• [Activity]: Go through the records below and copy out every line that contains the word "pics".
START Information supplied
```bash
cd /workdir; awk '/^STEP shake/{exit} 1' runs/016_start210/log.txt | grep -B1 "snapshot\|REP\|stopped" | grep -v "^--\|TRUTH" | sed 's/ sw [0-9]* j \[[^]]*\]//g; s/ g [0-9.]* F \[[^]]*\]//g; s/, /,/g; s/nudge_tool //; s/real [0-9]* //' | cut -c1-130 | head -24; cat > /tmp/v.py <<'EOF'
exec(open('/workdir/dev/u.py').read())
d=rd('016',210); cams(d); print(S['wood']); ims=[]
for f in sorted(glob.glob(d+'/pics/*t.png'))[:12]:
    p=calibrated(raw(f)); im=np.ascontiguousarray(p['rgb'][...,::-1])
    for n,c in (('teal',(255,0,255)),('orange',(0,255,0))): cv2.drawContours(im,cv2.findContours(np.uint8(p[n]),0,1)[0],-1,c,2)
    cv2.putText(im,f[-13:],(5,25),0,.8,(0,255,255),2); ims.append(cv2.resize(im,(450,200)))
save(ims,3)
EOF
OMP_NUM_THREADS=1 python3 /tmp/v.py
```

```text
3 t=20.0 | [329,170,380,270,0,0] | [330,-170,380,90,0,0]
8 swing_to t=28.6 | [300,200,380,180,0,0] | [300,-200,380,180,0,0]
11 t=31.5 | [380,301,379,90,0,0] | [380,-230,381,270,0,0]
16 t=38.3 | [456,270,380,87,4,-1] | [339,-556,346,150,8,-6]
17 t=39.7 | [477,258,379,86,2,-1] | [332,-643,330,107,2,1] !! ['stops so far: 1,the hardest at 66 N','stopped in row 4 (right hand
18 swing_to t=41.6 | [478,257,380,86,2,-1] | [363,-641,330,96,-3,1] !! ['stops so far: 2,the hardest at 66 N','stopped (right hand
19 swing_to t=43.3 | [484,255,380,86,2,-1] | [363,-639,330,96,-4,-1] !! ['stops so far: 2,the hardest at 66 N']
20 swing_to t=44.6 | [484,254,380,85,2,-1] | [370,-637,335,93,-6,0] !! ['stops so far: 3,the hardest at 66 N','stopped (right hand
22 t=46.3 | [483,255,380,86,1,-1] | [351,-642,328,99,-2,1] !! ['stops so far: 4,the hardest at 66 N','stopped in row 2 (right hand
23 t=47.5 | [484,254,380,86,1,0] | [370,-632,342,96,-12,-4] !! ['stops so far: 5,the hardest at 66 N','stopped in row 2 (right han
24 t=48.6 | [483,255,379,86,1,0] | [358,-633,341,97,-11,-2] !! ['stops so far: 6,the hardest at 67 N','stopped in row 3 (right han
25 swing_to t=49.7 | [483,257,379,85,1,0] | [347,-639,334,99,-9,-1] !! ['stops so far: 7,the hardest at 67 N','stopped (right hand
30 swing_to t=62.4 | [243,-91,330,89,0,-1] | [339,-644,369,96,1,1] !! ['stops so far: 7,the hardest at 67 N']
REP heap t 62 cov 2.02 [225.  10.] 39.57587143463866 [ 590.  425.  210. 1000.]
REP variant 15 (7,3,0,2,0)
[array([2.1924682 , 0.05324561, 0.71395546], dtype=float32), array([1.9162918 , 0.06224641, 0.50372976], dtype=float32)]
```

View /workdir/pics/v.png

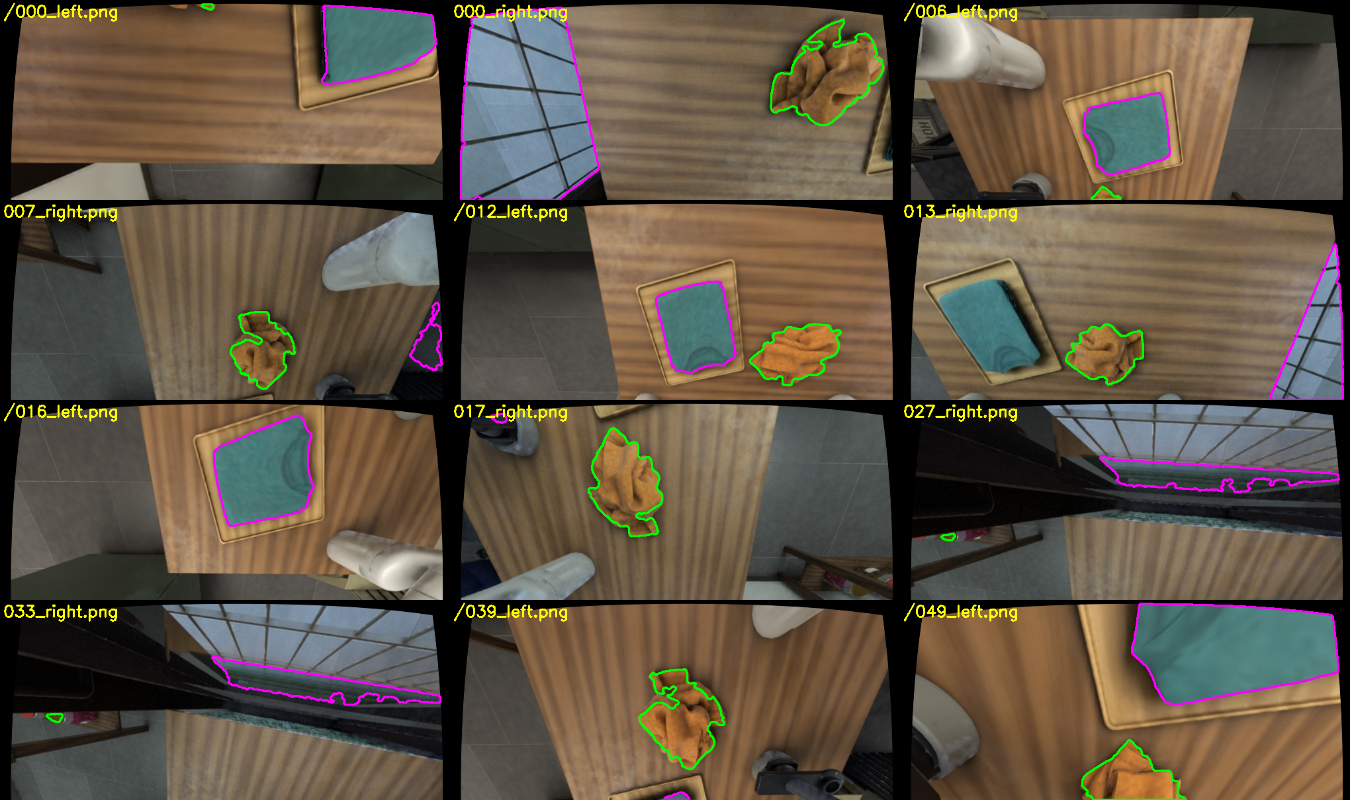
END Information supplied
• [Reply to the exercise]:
for f in sorted(glob.glob(d+'/pics/*t.png'))[:12]:
View /workdir/pics/v.png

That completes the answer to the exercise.